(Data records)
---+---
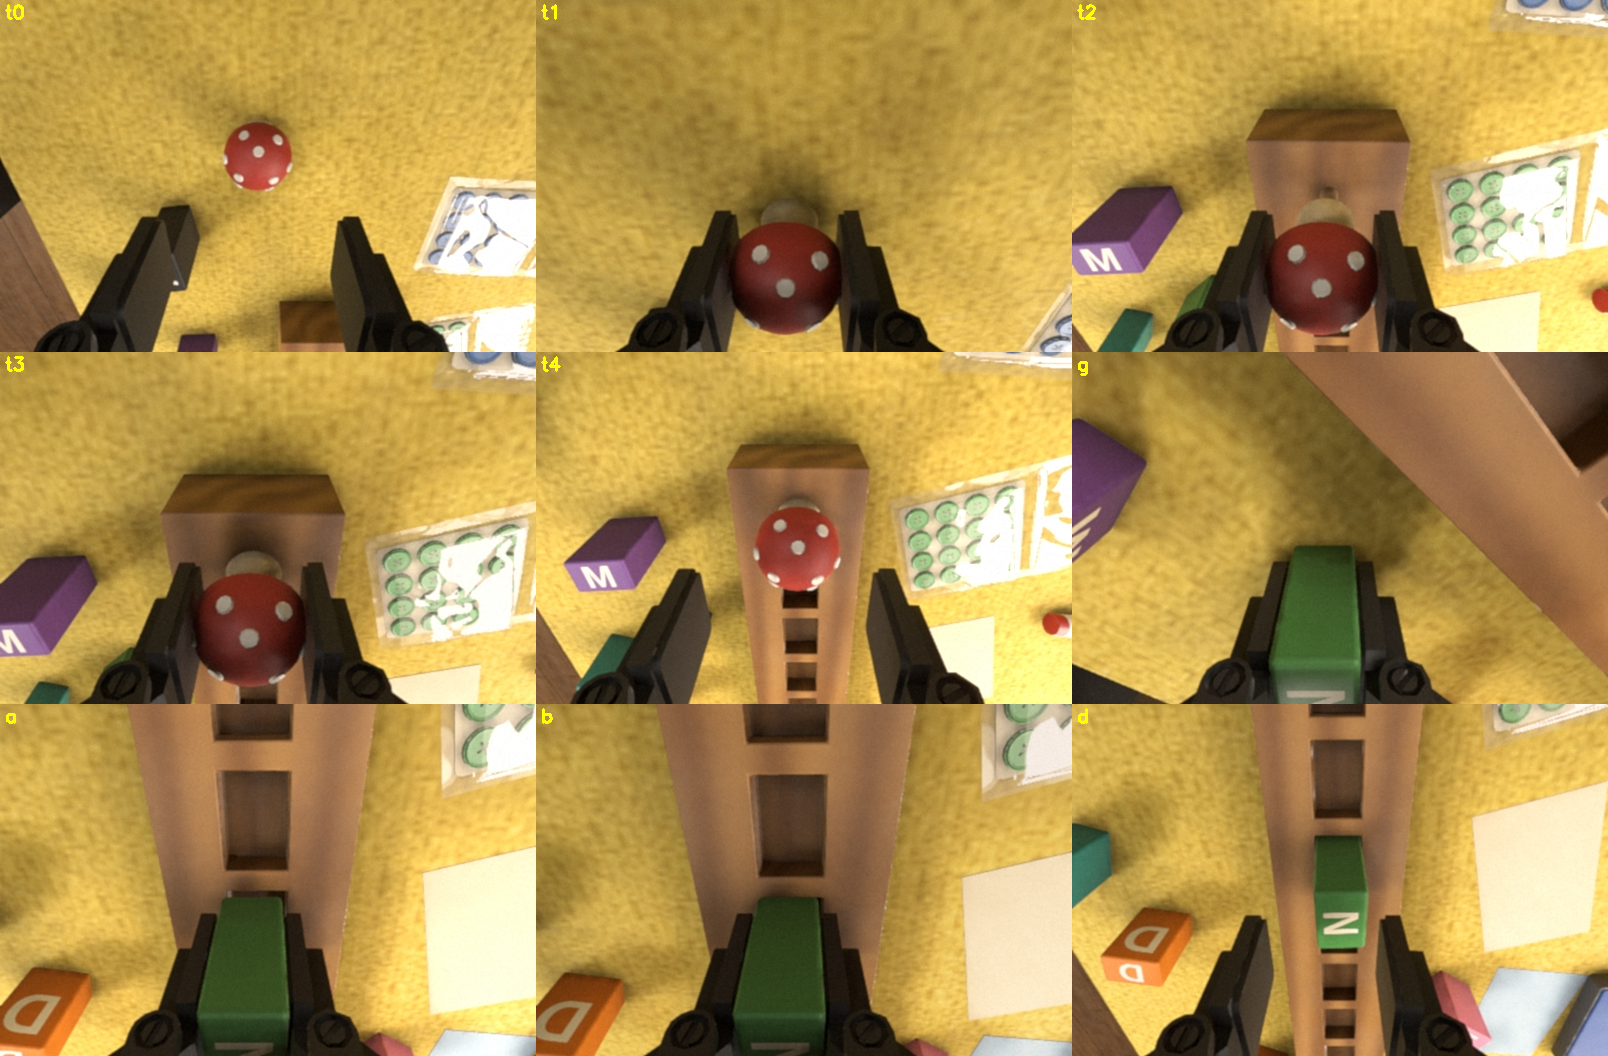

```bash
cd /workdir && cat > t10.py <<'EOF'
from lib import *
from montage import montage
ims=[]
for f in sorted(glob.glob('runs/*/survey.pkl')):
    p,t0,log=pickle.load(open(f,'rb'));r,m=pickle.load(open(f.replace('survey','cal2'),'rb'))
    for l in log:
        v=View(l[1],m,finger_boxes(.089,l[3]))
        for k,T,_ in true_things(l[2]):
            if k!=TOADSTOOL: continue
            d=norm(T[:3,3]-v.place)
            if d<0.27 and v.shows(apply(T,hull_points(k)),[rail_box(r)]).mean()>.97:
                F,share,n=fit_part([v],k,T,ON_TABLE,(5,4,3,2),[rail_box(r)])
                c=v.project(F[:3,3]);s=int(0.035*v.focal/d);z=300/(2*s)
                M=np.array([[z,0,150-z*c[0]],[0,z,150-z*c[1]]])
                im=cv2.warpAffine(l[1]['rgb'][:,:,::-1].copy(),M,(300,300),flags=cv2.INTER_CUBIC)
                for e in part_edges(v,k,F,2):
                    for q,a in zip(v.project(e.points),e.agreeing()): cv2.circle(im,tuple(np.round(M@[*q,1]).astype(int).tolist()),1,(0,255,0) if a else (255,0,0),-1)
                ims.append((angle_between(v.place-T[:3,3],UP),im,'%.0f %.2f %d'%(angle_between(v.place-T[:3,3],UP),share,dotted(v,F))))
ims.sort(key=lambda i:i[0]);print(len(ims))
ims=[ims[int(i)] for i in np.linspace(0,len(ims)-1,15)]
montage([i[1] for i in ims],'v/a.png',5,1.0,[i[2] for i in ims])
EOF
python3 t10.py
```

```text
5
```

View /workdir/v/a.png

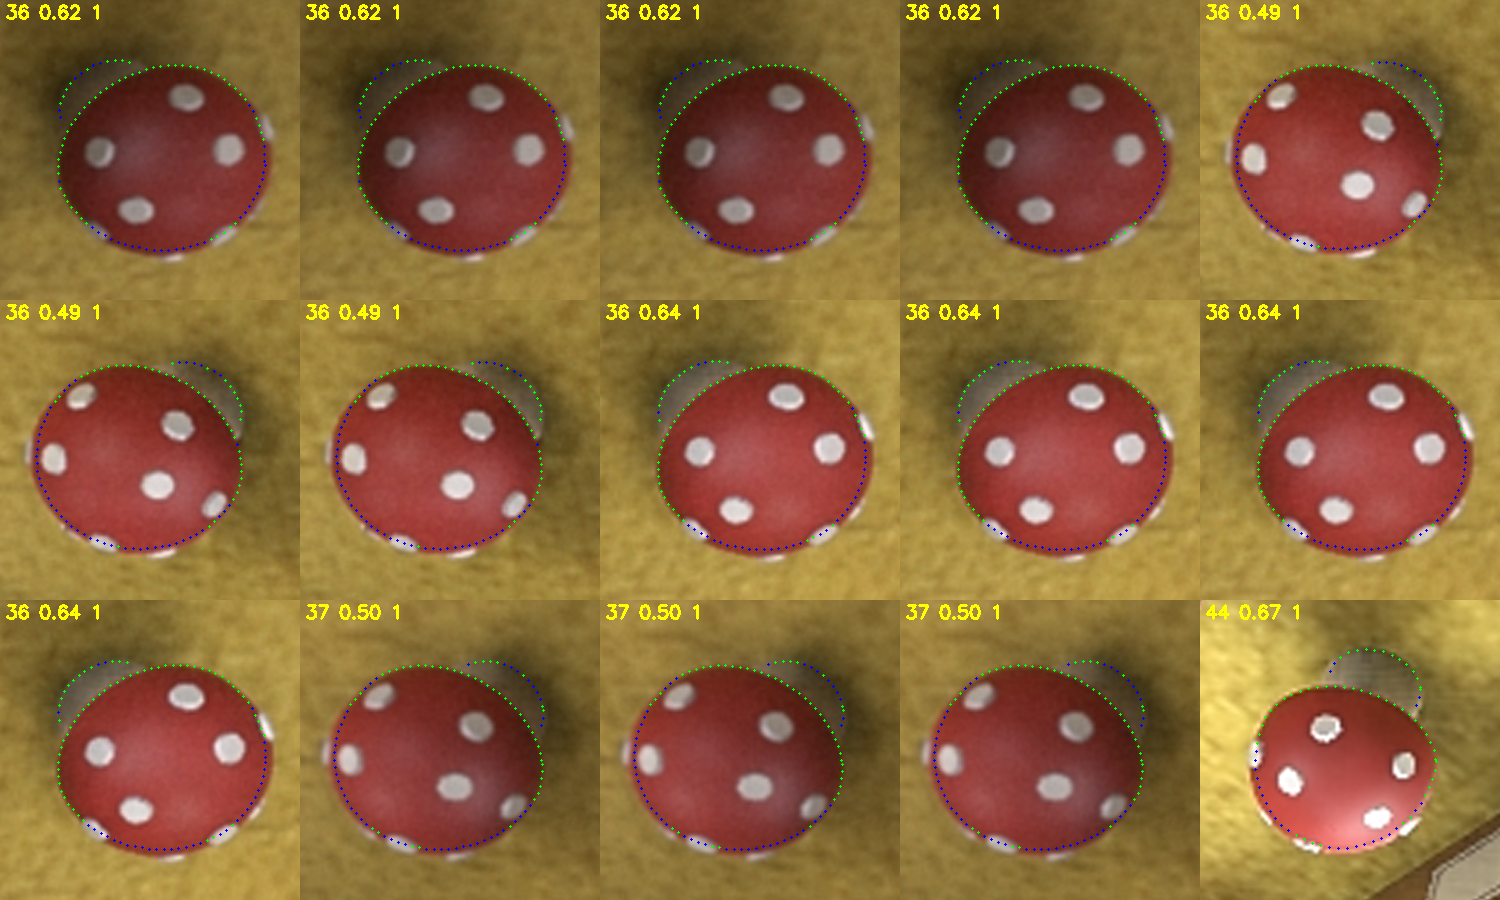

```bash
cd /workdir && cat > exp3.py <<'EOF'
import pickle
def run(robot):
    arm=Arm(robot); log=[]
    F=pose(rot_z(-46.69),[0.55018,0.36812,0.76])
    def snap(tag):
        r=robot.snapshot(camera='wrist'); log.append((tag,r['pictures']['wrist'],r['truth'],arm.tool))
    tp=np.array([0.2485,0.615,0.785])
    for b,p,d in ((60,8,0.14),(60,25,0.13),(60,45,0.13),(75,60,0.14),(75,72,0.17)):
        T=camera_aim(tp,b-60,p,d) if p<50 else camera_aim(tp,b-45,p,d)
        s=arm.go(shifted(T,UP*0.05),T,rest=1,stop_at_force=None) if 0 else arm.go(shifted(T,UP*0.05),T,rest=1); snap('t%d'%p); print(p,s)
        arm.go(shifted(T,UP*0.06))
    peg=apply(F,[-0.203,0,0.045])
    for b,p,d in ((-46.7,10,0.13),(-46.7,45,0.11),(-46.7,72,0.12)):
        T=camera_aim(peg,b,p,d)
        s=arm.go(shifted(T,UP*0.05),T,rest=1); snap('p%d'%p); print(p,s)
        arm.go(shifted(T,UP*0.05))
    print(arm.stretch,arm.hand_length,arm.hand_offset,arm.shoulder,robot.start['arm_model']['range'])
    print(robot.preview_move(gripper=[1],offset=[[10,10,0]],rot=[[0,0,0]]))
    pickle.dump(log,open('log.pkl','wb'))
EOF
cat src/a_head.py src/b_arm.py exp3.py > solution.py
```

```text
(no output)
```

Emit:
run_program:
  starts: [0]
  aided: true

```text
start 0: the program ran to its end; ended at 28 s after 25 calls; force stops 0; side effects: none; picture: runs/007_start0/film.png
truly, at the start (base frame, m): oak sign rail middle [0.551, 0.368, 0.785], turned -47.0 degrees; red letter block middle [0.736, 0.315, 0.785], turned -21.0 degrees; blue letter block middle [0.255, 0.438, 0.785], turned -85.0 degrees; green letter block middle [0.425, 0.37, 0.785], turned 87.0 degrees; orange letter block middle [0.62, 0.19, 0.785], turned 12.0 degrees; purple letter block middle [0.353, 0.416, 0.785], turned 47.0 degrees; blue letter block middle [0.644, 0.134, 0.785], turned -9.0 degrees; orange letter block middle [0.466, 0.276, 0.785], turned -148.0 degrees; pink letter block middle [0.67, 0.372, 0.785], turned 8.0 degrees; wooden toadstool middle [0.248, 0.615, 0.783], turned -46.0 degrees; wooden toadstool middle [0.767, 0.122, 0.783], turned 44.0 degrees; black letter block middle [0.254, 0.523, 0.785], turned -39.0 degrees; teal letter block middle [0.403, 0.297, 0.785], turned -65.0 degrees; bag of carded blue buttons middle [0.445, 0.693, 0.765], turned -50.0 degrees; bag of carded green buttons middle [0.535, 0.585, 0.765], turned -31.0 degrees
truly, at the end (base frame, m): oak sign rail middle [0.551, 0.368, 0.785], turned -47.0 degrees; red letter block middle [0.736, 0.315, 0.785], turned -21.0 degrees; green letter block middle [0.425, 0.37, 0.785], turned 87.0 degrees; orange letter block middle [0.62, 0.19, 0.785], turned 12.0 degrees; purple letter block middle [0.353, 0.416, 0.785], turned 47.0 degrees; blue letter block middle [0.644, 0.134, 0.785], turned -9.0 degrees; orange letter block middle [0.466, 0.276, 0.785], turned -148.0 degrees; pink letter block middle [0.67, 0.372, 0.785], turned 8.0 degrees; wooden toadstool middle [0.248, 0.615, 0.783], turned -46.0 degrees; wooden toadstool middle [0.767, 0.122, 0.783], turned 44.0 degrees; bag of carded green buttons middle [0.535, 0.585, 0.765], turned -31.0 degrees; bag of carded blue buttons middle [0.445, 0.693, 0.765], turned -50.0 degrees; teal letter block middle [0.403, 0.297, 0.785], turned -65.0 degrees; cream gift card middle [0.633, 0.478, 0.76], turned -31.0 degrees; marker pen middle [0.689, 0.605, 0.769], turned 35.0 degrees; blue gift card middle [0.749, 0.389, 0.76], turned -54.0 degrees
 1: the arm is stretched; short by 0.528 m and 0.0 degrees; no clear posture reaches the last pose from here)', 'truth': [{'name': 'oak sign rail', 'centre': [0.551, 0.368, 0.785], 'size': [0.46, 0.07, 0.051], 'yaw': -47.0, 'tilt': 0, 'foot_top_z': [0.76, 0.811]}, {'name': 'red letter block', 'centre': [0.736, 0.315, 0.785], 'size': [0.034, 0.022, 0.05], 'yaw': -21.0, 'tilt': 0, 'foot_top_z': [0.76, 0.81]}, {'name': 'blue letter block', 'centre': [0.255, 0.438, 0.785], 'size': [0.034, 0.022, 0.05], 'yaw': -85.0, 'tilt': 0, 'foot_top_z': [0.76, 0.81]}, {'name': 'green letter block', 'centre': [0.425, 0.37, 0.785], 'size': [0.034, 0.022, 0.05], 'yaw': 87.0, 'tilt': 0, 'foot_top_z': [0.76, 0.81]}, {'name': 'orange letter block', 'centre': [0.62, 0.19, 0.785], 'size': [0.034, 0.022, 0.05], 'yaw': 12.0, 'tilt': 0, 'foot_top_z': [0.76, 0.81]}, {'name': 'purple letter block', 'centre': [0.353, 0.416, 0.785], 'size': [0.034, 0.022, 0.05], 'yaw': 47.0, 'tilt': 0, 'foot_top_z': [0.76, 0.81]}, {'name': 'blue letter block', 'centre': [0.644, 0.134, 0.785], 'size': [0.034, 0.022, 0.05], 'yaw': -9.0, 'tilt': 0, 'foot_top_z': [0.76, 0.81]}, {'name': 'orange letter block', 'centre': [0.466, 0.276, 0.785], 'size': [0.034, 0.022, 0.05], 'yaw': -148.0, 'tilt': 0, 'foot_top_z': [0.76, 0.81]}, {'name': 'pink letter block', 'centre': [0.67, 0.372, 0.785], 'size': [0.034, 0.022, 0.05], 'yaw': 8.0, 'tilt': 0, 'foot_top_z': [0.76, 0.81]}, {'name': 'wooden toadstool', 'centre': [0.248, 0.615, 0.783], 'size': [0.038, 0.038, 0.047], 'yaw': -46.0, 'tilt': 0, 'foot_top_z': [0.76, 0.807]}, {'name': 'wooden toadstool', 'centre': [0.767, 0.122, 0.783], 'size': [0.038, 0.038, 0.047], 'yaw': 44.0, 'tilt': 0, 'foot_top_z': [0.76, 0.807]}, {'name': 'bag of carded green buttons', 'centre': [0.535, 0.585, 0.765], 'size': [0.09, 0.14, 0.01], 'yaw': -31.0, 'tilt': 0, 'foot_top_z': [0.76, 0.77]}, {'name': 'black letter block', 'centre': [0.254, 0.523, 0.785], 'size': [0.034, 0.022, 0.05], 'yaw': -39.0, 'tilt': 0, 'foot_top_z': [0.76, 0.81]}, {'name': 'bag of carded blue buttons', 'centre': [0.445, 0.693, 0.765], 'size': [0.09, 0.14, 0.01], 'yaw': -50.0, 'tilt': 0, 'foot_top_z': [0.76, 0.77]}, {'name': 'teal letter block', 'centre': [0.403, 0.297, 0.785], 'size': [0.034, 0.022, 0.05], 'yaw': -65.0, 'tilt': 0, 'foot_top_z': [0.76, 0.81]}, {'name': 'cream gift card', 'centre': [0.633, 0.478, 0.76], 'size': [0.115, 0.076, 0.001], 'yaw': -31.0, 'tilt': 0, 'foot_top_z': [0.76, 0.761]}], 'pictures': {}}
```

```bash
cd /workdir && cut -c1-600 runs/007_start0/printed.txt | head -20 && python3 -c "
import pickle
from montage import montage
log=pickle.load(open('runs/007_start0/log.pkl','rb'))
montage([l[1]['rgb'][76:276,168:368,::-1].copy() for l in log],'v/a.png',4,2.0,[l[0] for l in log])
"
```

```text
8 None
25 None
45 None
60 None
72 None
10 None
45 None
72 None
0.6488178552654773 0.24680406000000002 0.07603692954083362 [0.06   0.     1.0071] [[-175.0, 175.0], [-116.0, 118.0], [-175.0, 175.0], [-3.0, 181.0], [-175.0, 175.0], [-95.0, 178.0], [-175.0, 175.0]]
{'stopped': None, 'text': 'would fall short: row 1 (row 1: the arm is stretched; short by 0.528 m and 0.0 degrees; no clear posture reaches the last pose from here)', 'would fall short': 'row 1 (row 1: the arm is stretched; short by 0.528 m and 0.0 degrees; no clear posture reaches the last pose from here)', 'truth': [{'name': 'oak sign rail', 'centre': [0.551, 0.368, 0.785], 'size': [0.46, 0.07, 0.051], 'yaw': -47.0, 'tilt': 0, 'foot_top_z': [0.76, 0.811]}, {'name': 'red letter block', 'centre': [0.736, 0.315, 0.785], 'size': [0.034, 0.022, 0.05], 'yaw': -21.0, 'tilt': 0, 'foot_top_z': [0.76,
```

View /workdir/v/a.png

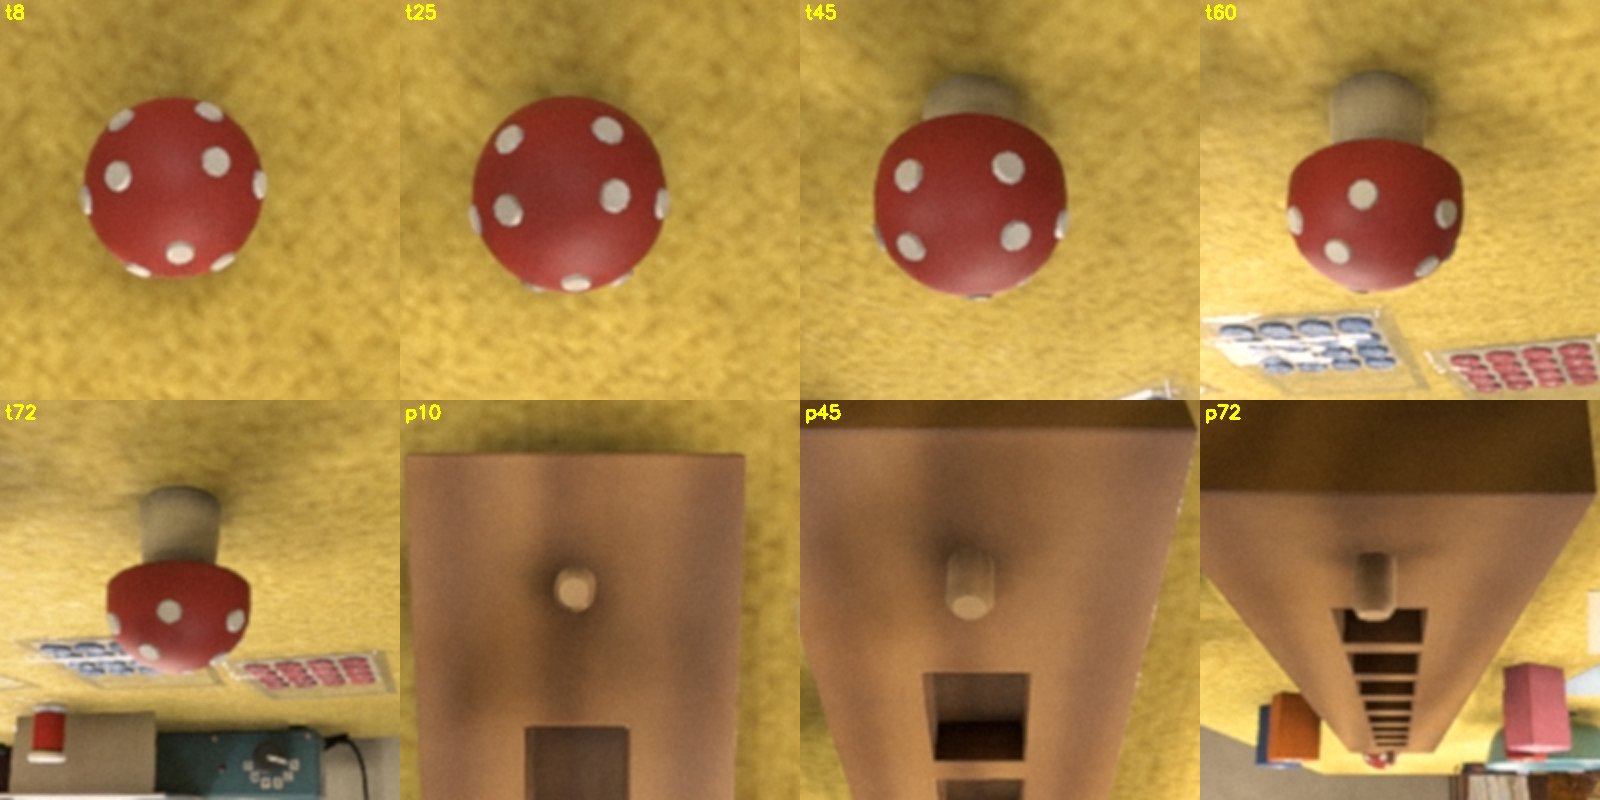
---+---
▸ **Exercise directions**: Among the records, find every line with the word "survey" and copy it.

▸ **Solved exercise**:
for f in sorted(glob.glob('runs/*/survey.pkl')):
    p,t0,log=pickle.load(open(f,'rb'));r,m=pickle.load(open(f.replace('survey','cal2'),'rb'))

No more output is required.